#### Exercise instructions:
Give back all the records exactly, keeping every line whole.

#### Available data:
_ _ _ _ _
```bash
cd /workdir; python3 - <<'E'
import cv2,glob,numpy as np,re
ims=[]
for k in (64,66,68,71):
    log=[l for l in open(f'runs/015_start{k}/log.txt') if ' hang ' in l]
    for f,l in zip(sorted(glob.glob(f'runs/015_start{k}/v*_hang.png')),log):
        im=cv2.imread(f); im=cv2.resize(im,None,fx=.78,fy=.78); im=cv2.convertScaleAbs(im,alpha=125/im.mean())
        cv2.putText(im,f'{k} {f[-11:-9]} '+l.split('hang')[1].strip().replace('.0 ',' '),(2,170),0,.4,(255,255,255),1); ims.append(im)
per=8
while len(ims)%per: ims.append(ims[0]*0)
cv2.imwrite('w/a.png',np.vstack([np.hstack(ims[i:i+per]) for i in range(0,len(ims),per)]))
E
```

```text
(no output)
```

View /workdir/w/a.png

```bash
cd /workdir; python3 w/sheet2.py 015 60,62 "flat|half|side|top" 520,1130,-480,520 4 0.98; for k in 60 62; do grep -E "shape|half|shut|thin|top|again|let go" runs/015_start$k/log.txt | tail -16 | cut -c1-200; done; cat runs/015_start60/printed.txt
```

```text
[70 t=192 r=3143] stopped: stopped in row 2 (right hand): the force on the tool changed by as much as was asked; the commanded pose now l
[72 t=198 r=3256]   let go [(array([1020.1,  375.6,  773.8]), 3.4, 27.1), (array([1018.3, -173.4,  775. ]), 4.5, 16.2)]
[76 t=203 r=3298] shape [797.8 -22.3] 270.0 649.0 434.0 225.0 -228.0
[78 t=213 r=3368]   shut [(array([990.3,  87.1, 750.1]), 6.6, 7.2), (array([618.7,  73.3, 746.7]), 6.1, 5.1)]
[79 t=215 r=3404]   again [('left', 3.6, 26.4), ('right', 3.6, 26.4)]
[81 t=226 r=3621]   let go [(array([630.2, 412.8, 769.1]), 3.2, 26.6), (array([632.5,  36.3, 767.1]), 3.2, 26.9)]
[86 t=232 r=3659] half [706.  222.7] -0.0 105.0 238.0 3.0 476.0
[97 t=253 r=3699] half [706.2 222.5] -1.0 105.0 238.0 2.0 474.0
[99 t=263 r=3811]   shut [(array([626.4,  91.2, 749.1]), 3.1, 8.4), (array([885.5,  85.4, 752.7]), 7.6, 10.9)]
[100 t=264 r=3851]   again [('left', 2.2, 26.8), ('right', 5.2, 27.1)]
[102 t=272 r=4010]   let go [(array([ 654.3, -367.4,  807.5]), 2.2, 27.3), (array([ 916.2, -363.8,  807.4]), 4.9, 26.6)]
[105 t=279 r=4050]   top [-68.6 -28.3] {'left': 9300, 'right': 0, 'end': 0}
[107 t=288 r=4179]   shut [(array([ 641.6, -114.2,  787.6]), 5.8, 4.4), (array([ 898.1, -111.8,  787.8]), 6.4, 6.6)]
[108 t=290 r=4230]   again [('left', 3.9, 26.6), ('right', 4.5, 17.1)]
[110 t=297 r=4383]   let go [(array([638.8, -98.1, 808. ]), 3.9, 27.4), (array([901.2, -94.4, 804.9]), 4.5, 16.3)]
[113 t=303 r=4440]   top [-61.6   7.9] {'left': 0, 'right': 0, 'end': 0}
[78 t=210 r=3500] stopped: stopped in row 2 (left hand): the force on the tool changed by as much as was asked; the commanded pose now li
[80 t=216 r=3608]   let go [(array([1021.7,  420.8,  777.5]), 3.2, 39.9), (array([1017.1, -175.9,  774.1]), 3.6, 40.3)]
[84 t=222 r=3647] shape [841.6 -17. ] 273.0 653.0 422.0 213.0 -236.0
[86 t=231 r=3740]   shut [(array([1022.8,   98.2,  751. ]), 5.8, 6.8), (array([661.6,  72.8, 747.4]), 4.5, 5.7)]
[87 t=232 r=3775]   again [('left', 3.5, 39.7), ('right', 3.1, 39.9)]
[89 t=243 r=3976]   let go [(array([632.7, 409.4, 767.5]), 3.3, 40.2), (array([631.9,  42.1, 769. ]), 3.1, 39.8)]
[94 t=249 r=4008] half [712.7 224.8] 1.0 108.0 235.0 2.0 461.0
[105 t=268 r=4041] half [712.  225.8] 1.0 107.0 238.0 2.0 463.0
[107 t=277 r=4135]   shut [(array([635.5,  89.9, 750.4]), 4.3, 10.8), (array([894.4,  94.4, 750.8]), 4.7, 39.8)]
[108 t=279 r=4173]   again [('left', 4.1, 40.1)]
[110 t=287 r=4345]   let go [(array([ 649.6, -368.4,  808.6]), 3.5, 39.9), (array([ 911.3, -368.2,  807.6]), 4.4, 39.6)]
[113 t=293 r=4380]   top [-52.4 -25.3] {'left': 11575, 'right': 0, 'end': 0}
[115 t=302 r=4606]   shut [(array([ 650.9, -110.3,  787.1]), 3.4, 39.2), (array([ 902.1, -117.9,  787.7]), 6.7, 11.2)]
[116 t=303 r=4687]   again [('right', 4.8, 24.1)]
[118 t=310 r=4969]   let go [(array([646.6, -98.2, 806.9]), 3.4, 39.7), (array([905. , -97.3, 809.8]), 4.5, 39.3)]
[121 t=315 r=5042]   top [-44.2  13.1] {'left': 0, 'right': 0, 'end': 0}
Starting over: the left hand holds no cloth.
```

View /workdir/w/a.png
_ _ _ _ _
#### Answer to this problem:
```bash
cd /workdir; python3 - <<'E'
import cv2,glob,numpy as np,re
ims=[]
for k in (64,66,68,71):
    log=[l for l in open(f'runs/015_start{k}/log.txt') if ' hang ' in l]
    for f,l in zip(sorted(glob.glob(f'runs/015_start{k}/v*_hang.png')),log):
        im=cv2.imread(f); im=cv2.resize(im,None,fx=.78,fy=.78); im=cv2.convertScaleAbs(im,alpha=125/im.mean())
        cv2.putText(im,f'{k} {f[-11:-9]} '+l.split('hang')[1].strip().replace('.0 ',' '),(2,170),0,.4,(255,255,255),1); ims.append(im)
per=8
while len(ims)%per: ims.append(ims[0]*0)
cv2.imwrite('w/a.png',np.vstack([np.hstack(ims[i:i+per]) for i in range(0,len(ims),per)]))
E
```

```text
(no output)
```

View /workdir/w/a.png

```bash
cd /workdir; python3 w/sheet2.py 015 60,62 "flat|half|side|top" 520,1130,-480,520 4 0.98; for k in 60 62; do grep -E "shape|half|shut|thin|top|again|let go" runs/015_start$k/log.txt | tail -16 | cut -c1-200; done; cat runs/015_start60/printed.txt
```

```text
[70 t=192 r=3143] stopped: stopped in row 2 (right hand): the force on the tool changed by as much as was asked; the commanded pose now l
[72 t=198 r=3256]   let go [(array([1020.1,  375.6,  773.8]), 3.4, 27.1), (array([1018.3, -173.4,  775. ]), 4.5, 16.2)]
[76 t=203 r=3298] shape [797.8 -22.3] 270.0 649.0 434.0 225.0 -228.0
[78 t=213 r=3368]   shut [(array([990.3,  87.1, 750.1]), 6.6, 7.2), (array([618.7,  73.3, 746.7]), 6.1, 5.1)]
[79 t=215 r=3404]   again [('left', 3.6, 26.4), ('right', 3.6, 26.4)]
[81 t=226 r=3621]   let go [(array([630.2, 412.8, 769.1]), 3.2, 26.6), (array([632.5,  36.3, 767.1]), 3.2, 26.9)]
[86 t=232 r=3659] half [706.  222.7] -0.0 105.0 238.0 3.0 476.0
[97 t=253 r=3699] half [706.2 222.5] -1.0 105.0 238.0 2.0 474.0
[99 t=263 r=3811]   shut [(array([626.4,  91.2, 749.1]), 3.1, 8.4), (array([885.5,  85.4, 752.7]), 7.6, 10.9)]
[100 t=264 r=3851]   again [('left', 2.2, 26.8), ('right', 5.2, 27.1)]
[102 t=272 r=4010]   let go [(array([ 654.3, -367.4,  807.5]), 2.2, 27.3), (array([ 916.2, -363.8,  807.4]), 4.9, 26.6)]
[105 t=279 r=4050]   top [-68.6 -28.3] {'left': 9300, 'right': 0, 'end': 0}
[107 t=288 r=4179]   shut [(array([ 641.6, -114.2,  787.6]), 5.8, 4.4), (array([ 898.1, -111.8,  787.8]), 6.4, 6.6)]
[108 t=290 r=4230]   again [('left', 3.9, 26.6), ('right', 4.5, 17.1)]
[110 t=297 r=4383]   let go [(array([638.8, -98.1, 808. ]), 3.9, 27.4), (array([901.2, -94.4, 804.9]), 4.5, 16.3)]
[113 t=303 r=4440]   top [-61.6   7.9] {'left': 0, 'right': 0, 'end': 0}
[78 t=210 r=3500] stopped: stopped in row 2 (left hand): the force on the tool changed by as much as was asked; the commanded pose now li
[80 t=216 r=3608]   let go [(array([1021.7,  420.8,  777.5]), 3.2, 39.9), (array([1017.1, -175.9,  774.1]), 3.6, 40.3)]
[84 t=222 r=3647] shape [841.6 -17. ] 273.0 653.0 422.0 213.0 -236.0
[86 t=231 r=3740]   shut [(array([1022.8,   98.2,  751. ]), 5.8, 6.8), (array([661.6,  72.8, 747.4]), 4.5, 5.7)]
[87 t=232 r=3775]   again [('left', 3.5, 39.7), ('right', 3.1, 39.9)]
[89 t=243 r=3976]   let go [(array([632.7, 409.4, 767.5]), 3.3, 40.2), (array([631.9,  42.1, 769. ]), 3.1, 39.8)]
[94 t=249 r=4008] half [712.7 224.8] 1.0 108.0 235.0 2.0 461.0
[105 t=268 r=4041] half [712.  225.8] 1.0 107.0 238.0 2.0 463.0
[107 t=277 r=4135]   shut [(array([635.5,  89.9, 750.4]), 4.3, 10.8), (array([894.4,  94.4, 750.8]), 4.7, 39.8)]
[108 t=279 r=4173]   again [('left', 4.1, 40.1)]
[110 t=287 r=4345]   let go [(array([ 649.6, -368.4,  808.6]), 3.5, 39.9), (array([ 911.3, -368.2,  807.6]), 4.4, 39.6)]
[113 t=293 r=4380]   top [-52.4 -25.3] {'left': 11575, 'right': 0, 'end': 0}
[115 t=302 r=4606]   shut [(array([ 650.9, -110.3,  787.1]), 3.4, 39.2), (array([ 902.1, -117.9,  787.7]), 6.7, 11.2)]
[116 t=303 r=4687]   again [('right', 4.8, 24.1)]
[118 t=310 r=4969]   let go [(array([646.6, -98.2, 806.9]), 3.4, 39.7), (array([905. , -97.3, 809.8]), 4.5, 39.3)]
[121 t=315 r=5042]   top [-44.2  13.1] {'left': 0, 'right': 0, 'end': 0}
Starting over: the left hand holds no cloth.
```

View /workdir/w/a.png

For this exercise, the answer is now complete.